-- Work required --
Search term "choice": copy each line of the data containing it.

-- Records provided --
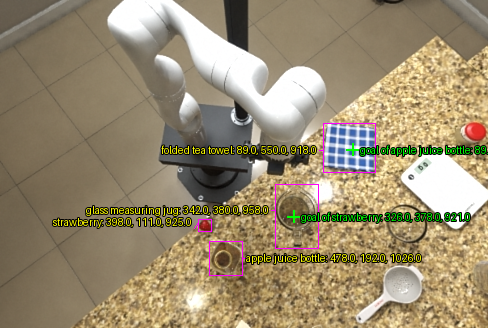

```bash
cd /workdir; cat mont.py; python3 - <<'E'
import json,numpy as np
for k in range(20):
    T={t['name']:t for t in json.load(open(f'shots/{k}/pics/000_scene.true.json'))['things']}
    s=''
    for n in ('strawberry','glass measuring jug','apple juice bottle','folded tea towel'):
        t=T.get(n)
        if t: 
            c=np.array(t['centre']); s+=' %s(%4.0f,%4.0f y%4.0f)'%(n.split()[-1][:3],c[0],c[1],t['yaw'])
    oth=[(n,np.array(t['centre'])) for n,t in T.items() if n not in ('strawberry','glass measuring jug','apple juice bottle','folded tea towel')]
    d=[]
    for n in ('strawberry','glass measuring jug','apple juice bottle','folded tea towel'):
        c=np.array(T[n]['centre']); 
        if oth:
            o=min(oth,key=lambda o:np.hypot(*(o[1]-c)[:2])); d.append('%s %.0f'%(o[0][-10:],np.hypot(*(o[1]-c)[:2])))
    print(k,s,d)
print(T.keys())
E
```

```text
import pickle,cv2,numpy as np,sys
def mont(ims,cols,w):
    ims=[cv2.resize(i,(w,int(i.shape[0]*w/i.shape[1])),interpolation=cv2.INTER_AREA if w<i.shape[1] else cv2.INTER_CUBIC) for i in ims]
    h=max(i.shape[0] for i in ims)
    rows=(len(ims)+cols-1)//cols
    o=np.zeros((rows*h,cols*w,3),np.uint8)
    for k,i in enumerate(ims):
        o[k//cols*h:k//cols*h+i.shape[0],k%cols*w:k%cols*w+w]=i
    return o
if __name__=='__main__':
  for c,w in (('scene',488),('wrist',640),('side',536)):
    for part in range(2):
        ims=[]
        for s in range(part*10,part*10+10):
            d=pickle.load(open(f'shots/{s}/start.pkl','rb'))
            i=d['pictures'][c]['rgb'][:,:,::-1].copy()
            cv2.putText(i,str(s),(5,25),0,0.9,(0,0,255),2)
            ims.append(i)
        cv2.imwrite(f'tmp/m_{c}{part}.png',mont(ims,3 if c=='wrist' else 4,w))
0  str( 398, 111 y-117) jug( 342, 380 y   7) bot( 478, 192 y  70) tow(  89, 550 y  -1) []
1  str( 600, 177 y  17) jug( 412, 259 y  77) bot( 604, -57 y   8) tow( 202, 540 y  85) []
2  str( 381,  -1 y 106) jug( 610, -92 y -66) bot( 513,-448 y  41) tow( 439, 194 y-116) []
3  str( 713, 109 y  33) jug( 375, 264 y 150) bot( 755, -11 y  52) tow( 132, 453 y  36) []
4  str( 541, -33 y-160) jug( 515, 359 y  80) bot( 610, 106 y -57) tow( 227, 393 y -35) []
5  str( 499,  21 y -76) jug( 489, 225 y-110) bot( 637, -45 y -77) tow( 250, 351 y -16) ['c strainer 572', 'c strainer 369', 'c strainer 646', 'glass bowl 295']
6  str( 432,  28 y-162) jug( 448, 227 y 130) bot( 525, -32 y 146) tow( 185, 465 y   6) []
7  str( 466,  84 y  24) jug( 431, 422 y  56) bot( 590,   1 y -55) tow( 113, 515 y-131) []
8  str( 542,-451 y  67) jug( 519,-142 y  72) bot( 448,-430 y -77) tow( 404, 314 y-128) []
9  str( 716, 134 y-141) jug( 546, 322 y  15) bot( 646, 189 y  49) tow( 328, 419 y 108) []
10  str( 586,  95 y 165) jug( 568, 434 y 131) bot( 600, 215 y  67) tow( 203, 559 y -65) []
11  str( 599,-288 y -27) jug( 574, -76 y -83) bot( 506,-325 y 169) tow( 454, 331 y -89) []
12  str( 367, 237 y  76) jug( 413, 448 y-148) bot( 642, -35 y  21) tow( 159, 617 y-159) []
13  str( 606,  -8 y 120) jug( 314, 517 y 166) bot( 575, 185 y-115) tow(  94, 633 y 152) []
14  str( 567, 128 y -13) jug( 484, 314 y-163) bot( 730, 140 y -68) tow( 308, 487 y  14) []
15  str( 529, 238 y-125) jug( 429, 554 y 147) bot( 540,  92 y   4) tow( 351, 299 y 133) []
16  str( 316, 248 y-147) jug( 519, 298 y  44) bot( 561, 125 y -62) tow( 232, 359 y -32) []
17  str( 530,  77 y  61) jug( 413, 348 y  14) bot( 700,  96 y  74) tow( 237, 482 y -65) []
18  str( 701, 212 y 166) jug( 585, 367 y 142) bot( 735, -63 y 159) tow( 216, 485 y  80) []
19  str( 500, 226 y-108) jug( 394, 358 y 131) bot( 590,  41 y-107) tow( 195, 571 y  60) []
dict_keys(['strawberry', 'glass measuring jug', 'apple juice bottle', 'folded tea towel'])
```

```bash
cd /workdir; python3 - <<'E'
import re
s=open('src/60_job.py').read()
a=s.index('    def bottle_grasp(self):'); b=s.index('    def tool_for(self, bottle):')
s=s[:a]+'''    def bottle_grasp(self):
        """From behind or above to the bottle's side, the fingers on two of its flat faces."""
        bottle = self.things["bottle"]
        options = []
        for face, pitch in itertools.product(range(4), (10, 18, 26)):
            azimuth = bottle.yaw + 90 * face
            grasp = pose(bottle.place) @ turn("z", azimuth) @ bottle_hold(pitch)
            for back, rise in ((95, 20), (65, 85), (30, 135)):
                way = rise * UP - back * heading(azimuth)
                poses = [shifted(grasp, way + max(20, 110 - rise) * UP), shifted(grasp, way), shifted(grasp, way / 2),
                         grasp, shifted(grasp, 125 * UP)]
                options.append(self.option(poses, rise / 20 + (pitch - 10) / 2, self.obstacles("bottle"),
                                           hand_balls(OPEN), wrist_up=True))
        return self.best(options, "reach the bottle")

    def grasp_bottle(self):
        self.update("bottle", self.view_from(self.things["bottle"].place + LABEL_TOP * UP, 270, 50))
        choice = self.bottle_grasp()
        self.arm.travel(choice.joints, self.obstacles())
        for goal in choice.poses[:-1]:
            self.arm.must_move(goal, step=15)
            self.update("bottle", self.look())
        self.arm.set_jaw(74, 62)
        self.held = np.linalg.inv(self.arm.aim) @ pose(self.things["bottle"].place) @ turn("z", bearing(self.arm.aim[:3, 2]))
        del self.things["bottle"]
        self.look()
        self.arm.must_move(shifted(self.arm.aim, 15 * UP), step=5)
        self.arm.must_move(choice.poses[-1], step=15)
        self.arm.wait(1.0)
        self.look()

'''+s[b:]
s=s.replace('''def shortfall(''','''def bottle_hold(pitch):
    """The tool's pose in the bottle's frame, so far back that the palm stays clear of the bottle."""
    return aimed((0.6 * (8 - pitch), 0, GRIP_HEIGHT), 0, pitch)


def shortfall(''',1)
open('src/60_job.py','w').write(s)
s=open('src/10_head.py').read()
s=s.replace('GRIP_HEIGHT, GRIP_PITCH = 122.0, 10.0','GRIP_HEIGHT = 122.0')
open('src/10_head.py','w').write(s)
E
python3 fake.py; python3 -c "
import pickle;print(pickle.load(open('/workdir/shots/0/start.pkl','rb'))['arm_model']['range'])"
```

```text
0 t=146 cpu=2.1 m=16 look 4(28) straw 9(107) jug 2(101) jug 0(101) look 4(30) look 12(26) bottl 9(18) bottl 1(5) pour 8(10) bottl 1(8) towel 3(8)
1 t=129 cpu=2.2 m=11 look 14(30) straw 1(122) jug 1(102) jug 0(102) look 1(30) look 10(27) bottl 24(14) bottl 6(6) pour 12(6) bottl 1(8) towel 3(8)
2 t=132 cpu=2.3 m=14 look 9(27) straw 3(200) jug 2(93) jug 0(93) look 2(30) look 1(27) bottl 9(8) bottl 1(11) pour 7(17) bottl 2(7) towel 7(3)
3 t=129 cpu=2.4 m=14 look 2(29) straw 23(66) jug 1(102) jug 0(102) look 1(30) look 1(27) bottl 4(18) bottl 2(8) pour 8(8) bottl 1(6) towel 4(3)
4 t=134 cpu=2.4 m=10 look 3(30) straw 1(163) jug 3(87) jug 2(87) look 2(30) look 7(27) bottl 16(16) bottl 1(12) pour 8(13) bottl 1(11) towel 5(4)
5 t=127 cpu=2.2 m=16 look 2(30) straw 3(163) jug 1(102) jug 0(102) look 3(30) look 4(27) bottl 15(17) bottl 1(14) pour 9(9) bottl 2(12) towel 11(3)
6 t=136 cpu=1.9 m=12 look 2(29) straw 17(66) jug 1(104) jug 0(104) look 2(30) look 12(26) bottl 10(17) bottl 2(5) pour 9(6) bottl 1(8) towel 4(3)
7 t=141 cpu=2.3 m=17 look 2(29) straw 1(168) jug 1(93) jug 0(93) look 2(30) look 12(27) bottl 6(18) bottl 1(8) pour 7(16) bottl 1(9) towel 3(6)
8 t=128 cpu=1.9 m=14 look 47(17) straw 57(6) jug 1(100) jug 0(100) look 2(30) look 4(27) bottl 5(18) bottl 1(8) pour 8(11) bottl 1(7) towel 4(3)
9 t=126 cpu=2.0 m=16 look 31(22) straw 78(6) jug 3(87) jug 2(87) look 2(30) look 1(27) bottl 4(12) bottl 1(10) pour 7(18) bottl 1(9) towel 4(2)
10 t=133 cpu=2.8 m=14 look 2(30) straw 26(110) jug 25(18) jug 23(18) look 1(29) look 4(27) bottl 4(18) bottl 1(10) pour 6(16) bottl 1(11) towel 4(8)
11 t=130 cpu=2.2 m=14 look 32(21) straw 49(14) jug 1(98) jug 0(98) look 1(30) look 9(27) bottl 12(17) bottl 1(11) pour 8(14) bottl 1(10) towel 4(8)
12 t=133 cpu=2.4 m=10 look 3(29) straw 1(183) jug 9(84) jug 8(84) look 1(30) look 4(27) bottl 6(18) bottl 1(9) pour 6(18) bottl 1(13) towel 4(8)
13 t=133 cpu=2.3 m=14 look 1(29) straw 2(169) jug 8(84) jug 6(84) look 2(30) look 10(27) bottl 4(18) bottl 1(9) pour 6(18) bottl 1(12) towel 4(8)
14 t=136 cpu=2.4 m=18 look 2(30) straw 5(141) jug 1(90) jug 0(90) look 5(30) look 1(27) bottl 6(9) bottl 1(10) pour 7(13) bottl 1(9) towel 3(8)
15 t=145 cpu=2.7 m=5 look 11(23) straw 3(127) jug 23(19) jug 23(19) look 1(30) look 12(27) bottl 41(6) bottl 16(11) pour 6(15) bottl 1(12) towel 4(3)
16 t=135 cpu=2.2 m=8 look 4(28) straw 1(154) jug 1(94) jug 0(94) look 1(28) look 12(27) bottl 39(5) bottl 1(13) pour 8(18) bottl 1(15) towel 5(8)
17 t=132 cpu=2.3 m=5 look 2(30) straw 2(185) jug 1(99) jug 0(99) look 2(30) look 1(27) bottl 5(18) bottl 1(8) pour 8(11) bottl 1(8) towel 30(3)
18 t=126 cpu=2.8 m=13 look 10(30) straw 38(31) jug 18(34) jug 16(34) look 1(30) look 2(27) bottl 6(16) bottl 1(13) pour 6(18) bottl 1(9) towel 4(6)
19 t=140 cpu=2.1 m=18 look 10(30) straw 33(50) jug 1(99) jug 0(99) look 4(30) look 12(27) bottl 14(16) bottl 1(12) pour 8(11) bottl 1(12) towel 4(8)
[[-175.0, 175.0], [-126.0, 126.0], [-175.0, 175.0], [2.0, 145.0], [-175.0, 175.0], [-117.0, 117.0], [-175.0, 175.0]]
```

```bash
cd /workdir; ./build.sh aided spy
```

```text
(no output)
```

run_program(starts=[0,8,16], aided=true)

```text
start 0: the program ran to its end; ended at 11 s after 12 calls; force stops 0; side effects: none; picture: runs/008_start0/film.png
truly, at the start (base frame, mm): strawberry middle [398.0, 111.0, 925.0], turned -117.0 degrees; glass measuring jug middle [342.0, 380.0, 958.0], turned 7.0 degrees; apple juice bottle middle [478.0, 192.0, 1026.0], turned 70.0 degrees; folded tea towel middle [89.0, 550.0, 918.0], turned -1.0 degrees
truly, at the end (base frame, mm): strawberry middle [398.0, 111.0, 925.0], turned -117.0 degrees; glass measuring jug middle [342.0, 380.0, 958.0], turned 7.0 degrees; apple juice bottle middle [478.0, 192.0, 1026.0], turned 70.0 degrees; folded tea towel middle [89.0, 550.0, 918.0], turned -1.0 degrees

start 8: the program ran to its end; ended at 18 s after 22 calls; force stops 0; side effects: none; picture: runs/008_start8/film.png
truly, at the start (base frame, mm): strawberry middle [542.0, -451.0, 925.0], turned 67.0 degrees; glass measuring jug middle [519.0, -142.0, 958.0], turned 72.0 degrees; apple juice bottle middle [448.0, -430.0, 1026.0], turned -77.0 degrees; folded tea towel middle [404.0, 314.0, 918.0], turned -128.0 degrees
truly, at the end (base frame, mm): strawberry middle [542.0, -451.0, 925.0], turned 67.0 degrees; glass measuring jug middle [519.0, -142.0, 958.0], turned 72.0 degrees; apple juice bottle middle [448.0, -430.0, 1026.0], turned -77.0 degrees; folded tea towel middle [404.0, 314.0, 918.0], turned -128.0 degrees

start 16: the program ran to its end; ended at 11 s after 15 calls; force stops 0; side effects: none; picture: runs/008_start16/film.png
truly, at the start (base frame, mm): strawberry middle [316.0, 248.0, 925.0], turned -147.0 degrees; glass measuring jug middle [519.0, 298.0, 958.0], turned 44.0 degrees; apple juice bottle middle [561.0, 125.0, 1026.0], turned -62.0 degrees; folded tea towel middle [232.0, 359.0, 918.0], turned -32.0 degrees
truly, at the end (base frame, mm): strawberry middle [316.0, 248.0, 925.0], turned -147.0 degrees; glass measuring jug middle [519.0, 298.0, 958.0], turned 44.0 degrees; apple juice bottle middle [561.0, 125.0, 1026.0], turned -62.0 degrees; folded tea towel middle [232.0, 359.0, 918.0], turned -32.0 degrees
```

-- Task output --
        choice = self.bottle_grasp()
        self.arm.travel(choice.joints, self.obstacles())
        for goal in choice.poses[:-1]:
        self.arm.must_move(choice.poses[-1], step=15)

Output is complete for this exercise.